An example might be when one cheetah, slightly faster than another, outruns its rival and is thereby better able to catch prey, survive and reproduce. The slower cheetah is out of luck. It may either not find enough food to survive or be unable to attract a mate, both of which would prevent its successful reproduction.
The second force, artificial selection, is a subset of natural selection. It involves a person intentionally choosing which organisms survive and multiply.
An example of this is a horse breeder. Horses that have desired qualities — speed and submissiveness, for example — are allowed by the breeder to mate with others, raising the odds that the next generation of horses will have the same qualities.
A third, less well–known force called unconscious selection, is where human interactions with the environment have accidental evolutionary effects.
This further subset of natural selection is an important force across the world and is becoming increasingly important as populations grow and people change the global environment.
Antibiotic resistance, where bacteria evolve defences against modern medicines, is a good example. As we continue to prescribe antibiotics to kill bacteria, we unconsciously select for bacteria resistant to our treatments.
Another example is how farming practices have been implicated in how diseases spread among plants. The way people clump trees together may help diseases spread more effectively. Some researchers even argue that the 2009 swine flu outbreak, and possibly even the COVID-19 pandemic, occurred for similar reasons.

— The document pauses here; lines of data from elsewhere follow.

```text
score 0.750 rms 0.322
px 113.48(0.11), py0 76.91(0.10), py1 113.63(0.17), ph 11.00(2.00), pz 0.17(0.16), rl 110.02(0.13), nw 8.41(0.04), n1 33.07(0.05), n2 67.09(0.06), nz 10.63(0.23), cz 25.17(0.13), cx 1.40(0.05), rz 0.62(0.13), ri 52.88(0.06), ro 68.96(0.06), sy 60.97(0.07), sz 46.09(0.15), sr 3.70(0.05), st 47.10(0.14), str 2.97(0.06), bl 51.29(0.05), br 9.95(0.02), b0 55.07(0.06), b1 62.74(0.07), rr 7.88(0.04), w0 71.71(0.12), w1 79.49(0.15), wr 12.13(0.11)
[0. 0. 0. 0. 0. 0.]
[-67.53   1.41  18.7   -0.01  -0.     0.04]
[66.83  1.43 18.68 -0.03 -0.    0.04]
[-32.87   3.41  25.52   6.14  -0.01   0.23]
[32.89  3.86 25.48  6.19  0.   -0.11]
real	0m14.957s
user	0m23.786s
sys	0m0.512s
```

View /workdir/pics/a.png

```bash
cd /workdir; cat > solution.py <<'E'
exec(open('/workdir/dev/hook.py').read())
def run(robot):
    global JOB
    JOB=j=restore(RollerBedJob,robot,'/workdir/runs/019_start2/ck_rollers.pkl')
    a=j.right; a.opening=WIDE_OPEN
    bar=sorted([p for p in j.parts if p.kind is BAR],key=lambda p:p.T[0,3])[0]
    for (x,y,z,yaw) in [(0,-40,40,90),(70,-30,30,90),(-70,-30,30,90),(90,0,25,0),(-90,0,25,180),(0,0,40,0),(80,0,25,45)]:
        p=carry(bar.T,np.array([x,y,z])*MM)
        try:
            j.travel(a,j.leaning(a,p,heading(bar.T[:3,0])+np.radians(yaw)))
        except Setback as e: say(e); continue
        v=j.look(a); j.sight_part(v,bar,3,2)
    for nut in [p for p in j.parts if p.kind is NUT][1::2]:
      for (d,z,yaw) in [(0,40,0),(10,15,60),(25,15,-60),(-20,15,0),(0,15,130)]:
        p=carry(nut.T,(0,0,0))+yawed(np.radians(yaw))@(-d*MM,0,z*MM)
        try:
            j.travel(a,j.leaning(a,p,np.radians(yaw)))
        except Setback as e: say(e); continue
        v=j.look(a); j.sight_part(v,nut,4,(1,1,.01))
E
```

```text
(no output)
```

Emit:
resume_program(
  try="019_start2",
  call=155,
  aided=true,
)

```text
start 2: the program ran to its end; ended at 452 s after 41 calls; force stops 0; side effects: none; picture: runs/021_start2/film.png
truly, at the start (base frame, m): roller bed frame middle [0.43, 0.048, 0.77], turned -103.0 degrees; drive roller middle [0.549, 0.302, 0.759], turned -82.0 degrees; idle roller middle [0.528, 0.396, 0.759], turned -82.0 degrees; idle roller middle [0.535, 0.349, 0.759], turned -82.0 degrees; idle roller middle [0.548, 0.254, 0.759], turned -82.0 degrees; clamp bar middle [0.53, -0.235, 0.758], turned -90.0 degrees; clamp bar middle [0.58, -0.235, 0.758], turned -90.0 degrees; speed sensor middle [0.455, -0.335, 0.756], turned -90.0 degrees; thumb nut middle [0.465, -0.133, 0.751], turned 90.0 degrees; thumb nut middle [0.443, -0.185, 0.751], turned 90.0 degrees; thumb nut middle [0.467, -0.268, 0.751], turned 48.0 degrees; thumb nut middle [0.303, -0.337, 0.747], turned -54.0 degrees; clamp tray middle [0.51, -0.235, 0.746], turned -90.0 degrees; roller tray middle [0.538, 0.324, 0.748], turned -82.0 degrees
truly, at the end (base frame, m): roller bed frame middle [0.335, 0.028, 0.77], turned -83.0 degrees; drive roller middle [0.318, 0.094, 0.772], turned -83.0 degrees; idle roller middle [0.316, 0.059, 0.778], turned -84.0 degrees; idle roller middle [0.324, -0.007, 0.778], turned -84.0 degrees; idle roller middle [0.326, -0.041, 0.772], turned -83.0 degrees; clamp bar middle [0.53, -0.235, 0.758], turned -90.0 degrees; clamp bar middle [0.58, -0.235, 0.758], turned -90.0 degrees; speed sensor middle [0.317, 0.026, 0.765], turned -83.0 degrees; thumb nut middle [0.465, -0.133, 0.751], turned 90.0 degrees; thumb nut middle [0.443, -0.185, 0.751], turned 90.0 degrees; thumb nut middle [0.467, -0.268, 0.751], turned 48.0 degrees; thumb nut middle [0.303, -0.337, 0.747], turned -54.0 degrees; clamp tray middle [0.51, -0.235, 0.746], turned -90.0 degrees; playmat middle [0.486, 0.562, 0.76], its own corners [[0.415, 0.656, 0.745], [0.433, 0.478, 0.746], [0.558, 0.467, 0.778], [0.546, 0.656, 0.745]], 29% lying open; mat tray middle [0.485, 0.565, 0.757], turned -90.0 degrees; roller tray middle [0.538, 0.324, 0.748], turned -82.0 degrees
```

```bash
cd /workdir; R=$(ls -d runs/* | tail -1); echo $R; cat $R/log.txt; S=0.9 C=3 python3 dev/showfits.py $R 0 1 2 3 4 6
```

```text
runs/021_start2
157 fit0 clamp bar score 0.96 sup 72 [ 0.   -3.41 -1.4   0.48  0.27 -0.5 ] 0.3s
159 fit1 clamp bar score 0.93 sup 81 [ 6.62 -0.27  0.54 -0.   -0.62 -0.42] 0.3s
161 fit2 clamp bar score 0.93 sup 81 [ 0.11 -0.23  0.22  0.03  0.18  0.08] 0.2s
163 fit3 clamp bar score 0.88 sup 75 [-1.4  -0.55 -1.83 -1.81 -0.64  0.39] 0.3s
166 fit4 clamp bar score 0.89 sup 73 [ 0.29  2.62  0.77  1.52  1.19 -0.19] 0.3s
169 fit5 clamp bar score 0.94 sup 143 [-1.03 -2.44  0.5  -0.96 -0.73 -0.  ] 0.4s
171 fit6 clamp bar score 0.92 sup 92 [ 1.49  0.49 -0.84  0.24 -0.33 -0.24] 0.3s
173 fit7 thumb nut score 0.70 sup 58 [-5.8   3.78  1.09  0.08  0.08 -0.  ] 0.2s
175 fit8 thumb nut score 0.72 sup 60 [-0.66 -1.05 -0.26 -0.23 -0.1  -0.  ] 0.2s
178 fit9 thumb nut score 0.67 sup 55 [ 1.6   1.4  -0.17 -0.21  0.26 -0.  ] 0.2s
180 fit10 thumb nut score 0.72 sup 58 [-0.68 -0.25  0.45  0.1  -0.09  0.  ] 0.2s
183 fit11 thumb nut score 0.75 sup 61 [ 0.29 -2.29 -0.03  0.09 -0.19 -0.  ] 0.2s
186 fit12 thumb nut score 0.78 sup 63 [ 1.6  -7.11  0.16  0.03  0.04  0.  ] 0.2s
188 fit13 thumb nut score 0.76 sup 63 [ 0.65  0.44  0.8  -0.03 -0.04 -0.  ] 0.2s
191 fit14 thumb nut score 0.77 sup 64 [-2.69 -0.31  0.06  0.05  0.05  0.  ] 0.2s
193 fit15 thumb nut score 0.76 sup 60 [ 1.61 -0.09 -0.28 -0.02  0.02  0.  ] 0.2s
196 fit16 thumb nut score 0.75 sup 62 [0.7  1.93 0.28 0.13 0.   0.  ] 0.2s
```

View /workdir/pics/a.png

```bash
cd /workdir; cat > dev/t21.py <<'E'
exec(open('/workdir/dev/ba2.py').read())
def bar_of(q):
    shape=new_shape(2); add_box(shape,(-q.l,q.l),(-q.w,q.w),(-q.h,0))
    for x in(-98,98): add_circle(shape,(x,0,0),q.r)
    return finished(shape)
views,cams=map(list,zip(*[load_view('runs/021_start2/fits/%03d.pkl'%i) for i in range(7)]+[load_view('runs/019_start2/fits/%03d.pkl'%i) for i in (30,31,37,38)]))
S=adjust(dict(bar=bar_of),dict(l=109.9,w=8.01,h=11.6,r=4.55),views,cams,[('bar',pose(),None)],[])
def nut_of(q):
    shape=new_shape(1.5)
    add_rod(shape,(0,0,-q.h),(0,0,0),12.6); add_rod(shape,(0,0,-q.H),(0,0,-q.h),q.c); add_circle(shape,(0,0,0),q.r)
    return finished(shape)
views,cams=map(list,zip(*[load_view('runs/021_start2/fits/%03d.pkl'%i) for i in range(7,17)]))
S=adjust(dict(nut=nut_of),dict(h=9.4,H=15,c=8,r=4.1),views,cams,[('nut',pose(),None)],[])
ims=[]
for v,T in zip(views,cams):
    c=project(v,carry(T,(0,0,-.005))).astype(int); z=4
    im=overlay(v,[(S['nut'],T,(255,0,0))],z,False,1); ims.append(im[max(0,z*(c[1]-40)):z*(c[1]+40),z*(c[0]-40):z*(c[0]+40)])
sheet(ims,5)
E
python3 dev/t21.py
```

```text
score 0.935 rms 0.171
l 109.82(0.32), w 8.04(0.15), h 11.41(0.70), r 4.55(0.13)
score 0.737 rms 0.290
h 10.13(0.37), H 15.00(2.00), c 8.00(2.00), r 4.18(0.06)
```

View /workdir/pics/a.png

The way we arrange our world – planting trees too close to each other or delaying vaccine shots, say – selects for changes in our world. And many of these changes, such as antibiotic-resistant “superbugs” or scary new variants – can be harmful to us.
The forces driving delta
Returning to the delta variant, its ability to infect people who are partly vaccinated against it may explain its rise to dominance. While people who have received two doses of the Pfizer vaccine may have around 88 per cent protection, this figure is as low as 33.5 per cent with one dose of either the Pfizer or AstraZeneca vaccine, according to Public Health England.
Viewed from the perspective of evolutionary selection, it seems that the UK government’s decision to lengthen the period between first and second vaccine doses provided delta with an extra window to infect people. While delta is likely to have evolved in India through natural selection, unconscious selection may have ensured its survival in the UK.
It is possible that other factors, including the crowded living conditions of Bolton — the town in north-west England where the delta variant first became widespread — as well as its higher transmissibility, were responsible for its success. And the government’s decision, even if it did contribute to the variant’s dominance, may not have been the wrong one: hospitalisations and deaths appear to be lower, even as cases drastically rise.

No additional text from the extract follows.